YouTube Phenomenon Keeps Growing
It's hard to be amazed by anything on the Internet these days, but the video-sharing site YouTube is raising eyebrows among even the most savvy Web observers.
Started in February 2005, YouTube's popularity is exploding. In June alone, according to NielsenNet, YouTube drew 19.6 million visitors, almost triple the number from this past January.
YouTube is, according to The Early Show national correspondent Tracy Smith, mushrooming into the world's first online video network, featuring the latest and, in many cases, strangest videos from all over the world.
It boasts a collection of some 70 million video clips, from the comedic, to the connoisseur, and averages 60,000 uploads a day. There's no fee for uploads.
YouTube's community has grown to roughly six million members, a big audience with little overhead for advertisers, though it could be difficult to get noticed.
It was started for amateurs, and most of the site's content is still uploaded by amateurs, but YouTube is also fast becoming a major marketing tool for corporations that, in some instances, pretend to be amateurs.
While it may look as if each video has been created from the quiet confines of someone's bedroom, it's often a corporate boardroom calling the shots.
Twenty-five Years ago, Smith observes, you'd turn to MTV to catch the latest music video.But now, many record companies are uploading their band's latest videos onto YouTube.

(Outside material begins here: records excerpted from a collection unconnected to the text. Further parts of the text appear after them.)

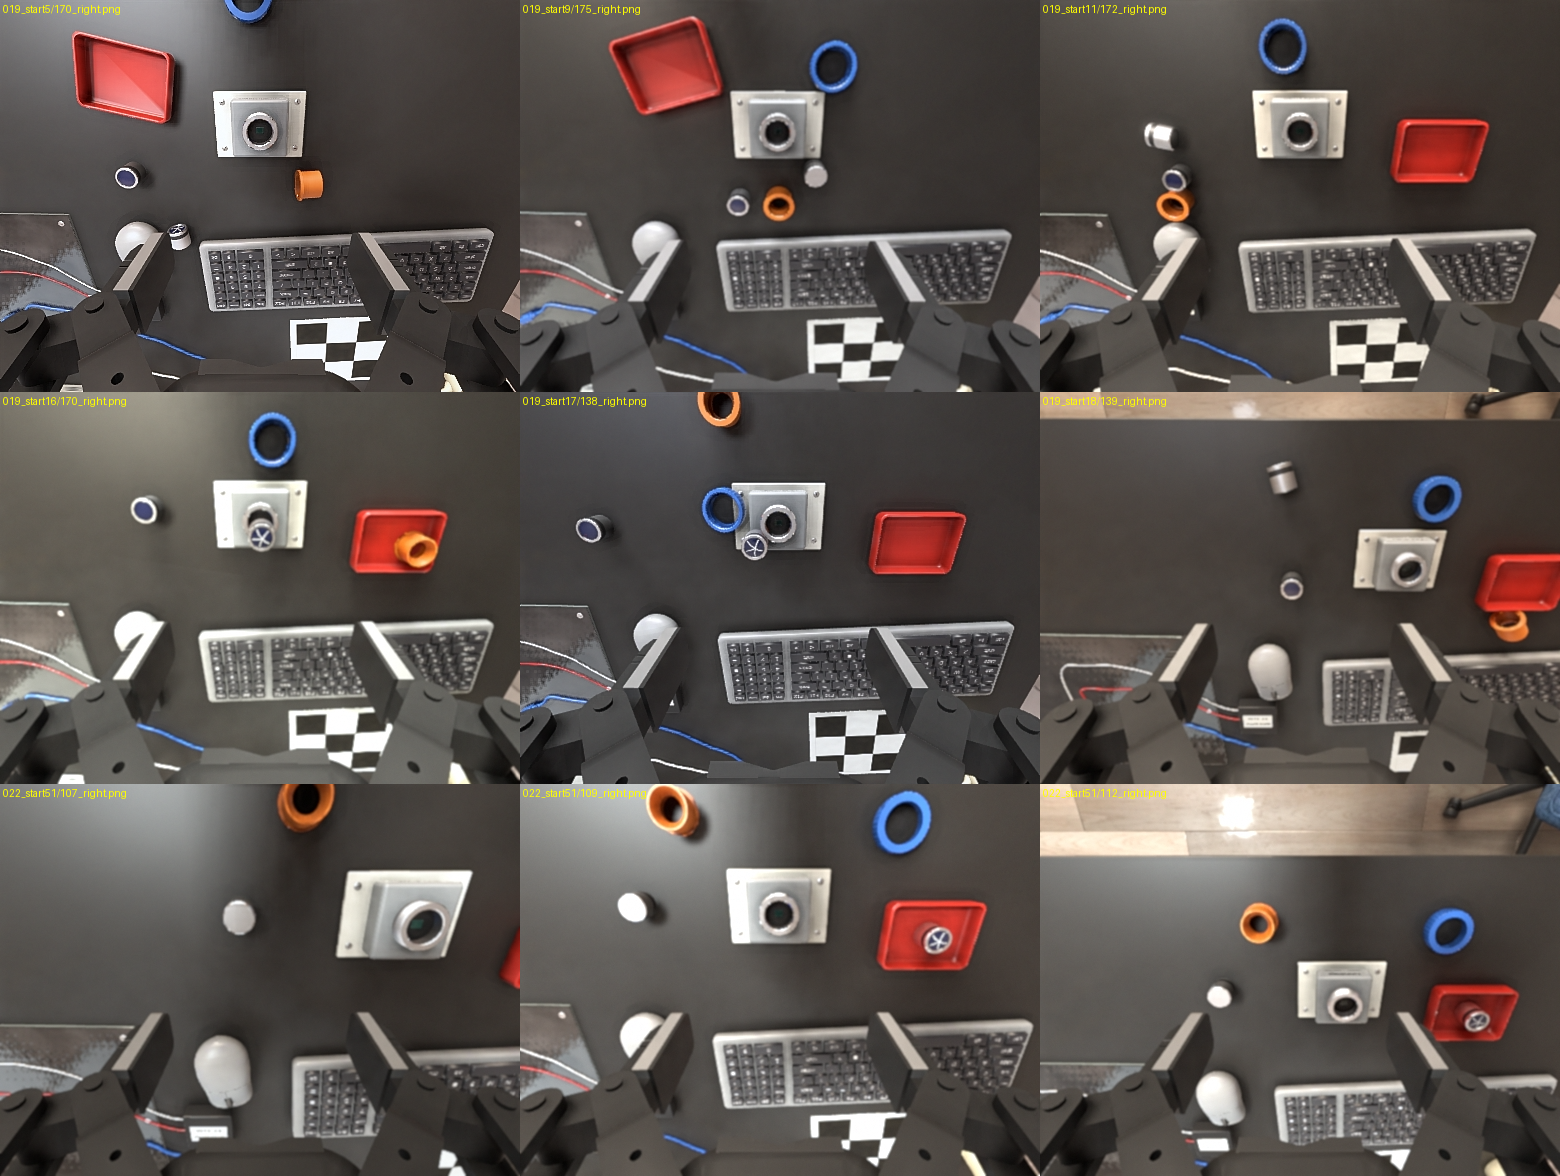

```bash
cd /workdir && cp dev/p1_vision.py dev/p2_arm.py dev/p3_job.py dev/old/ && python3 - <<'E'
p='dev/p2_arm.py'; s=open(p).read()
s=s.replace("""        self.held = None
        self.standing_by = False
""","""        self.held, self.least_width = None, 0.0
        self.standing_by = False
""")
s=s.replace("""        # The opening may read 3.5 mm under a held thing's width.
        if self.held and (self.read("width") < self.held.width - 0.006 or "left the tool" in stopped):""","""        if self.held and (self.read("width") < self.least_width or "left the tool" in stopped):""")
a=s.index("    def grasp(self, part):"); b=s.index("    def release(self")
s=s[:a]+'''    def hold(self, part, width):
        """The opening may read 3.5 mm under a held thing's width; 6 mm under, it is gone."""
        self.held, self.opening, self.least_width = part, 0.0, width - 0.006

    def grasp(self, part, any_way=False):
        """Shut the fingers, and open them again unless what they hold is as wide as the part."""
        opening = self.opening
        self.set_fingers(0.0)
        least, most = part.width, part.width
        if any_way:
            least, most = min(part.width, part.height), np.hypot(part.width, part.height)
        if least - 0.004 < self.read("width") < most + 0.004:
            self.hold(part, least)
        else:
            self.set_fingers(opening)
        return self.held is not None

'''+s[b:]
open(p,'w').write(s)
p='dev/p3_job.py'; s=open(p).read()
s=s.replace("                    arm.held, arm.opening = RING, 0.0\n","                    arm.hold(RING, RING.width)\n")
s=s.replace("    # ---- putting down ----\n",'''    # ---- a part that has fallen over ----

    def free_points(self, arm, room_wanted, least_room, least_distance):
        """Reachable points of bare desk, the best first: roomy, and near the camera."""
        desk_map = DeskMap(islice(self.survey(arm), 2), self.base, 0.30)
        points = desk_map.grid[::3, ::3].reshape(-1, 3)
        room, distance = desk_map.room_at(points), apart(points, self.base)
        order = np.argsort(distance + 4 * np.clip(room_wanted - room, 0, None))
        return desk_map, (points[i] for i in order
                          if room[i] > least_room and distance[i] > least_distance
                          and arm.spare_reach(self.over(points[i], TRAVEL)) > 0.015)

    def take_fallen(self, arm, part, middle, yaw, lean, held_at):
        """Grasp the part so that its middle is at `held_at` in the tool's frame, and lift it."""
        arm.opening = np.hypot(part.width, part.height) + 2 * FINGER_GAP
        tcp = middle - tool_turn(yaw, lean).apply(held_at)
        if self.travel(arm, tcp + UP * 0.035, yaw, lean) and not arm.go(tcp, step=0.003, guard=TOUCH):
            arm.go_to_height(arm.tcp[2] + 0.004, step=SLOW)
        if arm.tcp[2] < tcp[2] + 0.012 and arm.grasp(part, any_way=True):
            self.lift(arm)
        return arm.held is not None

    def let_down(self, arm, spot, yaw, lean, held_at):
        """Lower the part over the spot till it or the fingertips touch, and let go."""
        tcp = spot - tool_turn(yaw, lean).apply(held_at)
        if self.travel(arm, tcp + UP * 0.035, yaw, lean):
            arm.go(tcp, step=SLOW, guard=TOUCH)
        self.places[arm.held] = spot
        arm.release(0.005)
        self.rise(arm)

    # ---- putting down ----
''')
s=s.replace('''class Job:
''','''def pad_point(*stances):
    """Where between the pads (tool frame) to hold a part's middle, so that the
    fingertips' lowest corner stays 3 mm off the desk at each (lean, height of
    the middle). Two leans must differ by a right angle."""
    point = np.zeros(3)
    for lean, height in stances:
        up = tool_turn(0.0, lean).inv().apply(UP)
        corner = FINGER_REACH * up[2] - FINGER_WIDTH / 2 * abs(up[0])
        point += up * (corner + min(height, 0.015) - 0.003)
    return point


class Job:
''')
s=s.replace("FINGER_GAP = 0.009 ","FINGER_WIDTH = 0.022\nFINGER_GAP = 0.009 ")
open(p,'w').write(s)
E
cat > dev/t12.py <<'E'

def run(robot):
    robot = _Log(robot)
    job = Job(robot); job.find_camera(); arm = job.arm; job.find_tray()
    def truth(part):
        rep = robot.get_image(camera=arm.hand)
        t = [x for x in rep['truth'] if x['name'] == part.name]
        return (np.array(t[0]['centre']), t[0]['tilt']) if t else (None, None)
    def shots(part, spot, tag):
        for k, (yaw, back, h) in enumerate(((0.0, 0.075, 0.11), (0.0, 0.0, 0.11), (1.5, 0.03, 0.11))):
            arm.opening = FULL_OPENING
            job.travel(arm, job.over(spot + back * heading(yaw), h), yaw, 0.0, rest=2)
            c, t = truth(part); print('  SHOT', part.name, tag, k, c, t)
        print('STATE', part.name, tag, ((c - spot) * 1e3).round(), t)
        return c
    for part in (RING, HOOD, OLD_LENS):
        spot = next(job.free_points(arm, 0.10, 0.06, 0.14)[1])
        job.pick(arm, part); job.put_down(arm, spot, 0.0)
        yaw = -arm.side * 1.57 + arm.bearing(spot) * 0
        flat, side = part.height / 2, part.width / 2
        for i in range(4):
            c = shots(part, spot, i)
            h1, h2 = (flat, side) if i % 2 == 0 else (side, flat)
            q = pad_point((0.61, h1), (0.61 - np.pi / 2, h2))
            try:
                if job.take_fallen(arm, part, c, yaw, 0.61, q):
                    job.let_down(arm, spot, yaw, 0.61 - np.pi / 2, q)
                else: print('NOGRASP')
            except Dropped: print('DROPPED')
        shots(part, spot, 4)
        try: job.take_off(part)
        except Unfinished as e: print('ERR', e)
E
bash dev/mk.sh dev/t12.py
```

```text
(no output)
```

You can just click and watch as often as you'd like.
The band "OK Go" released its second album for Capitol Records earlier this year, but it's their videos on YouTube, not radio airplay, that's made them so popular with fans.
And the low-budget videos, some costing little more than the tape on which they're recorded, don't imply any affiliation with a record label — which is the idea.
"The whole point," says Adweek magazine advertising critic Barbara Lippert, "is that these are (made to look like they're) handmade in the basement or a backyard. Advertisers are equally adept at making it look like it was made that way, and they can get a lot of buzz virally on the Net."
That buzz has worked wonders for products such as the candy Mentos.
"These guys," says Lippert, "who did an experiment (on a video on YouTube) with Mentos and Coke — they end up getting jobs with Mentos.
"People love to waste time on the Internet, and if it's funny they'll go there, regardless of who put it up there," which may be a big part of the burgeoning appeal of YouTube.